Deswegen hätten viele hausärztliche Praxen vermehrt wieder Infektionssprechstunden eingeführt, schreibt die Kassenärztliche Vereinigung Hessen auf Anfrage. Maskentragen werde auf freiwilliger Basis vermehrt gefordert.
Verband: Telefon-Krankschreibung wieder einführen
Der Hausärzteverband fordert außerdem, die telefonische Krankschreibung für in den Praxen bekannte Patientinnen und Patienten kurzfristig wieder einzuführen. Das Verfahren habe sich bewährt. Die Möglichkeit, sich telefonisch krankschreiben zu lassen, war während der Corona-Krise eingeführt worden. Die Regelung war nach mehrmaliger Verlängerung am 1. April 2023 ausgelaufen.
Im Juni dieses Jahres hatte die Ampel-Koalition beschlossen, die Telefon-Krankschreibung wieder in die Regelversorgung aufzunehmen, allerdings erst ab März 2024.
"Können mit Infektion gut umgehen"
Martin Stürmer empfiehlt gefährdeten Menschen weiter die Impfung gegen Corona, sie sei auch bei den aktuell zirkulierenden Varianten wirksam.

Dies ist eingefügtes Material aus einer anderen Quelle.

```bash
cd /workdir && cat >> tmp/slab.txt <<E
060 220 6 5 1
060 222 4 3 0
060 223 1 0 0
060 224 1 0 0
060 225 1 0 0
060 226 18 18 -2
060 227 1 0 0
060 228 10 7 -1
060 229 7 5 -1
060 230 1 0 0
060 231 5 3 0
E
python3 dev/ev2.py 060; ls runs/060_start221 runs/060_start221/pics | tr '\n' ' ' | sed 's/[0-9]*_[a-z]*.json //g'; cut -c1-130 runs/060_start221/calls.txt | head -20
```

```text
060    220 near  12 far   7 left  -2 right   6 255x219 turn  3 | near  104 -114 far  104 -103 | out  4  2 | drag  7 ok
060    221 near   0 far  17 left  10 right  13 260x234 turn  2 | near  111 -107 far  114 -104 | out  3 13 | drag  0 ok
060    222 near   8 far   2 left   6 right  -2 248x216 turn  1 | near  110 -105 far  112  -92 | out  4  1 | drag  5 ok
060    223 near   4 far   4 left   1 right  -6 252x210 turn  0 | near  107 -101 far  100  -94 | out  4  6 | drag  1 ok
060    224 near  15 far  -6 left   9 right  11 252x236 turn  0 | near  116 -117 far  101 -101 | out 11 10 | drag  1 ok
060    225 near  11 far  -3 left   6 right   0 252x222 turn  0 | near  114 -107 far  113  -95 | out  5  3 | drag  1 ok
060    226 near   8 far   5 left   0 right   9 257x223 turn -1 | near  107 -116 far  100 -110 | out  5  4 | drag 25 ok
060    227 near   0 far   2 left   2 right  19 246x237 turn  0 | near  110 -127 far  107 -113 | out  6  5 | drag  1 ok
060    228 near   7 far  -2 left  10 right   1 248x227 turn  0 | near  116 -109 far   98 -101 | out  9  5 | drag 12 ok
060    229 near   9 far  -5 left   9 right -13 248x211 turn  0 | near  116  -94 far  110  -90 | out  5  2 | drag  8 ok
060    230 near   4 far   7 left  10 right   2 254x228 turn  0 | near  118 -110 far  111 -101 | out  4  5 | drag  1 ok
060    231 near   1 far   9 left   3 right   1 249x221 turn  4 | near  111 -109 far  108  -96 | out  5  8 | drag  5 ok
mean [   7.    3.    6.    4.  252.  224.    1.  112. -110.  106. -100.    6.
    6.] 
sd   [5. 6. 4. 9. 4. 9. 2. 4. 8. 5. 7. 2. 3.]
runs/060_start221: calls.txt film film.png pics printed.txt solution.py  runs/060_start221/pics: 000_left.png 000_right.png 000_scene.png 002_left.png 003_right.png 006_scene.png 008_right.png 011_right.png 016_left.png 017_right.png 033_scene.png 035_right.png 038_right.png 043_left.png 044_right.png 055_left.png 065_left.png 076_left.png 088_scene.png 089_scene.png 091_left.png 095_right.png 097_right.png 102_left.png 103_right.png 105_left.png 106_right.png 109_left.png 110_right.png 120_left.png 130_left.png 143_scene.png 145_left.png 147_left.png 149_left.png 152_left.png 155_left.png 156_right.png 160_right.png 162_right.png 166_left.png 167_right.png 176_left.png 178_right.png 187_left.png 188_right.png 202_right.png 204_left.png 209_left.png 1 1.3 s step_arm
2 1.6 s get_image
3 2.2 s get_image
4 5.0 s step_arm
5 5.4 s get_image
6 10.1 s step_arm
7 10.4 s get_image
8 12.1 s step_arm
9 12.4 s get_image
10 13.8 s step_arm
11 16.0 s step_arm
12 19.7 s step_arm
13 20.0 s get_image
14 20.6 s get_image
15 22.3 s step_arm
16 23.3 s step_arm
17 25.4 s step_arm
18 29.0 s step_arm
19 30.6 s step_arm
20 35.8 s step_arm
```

Auch für eine Grippeimpfung sei es nicht zu spät. Gefährdete Personen sollten sich außerdem überlegen, in geschlossenen Räumen eine Maske zu tragen.
Eine generelle Empfehlung zum Maskentragen in geschlossenen Räumen ist seiner Einschätzung nach nicht mehr unbedingt nötig: "Die meisten von uns können mit der Infektion inzwischen gut umgehen."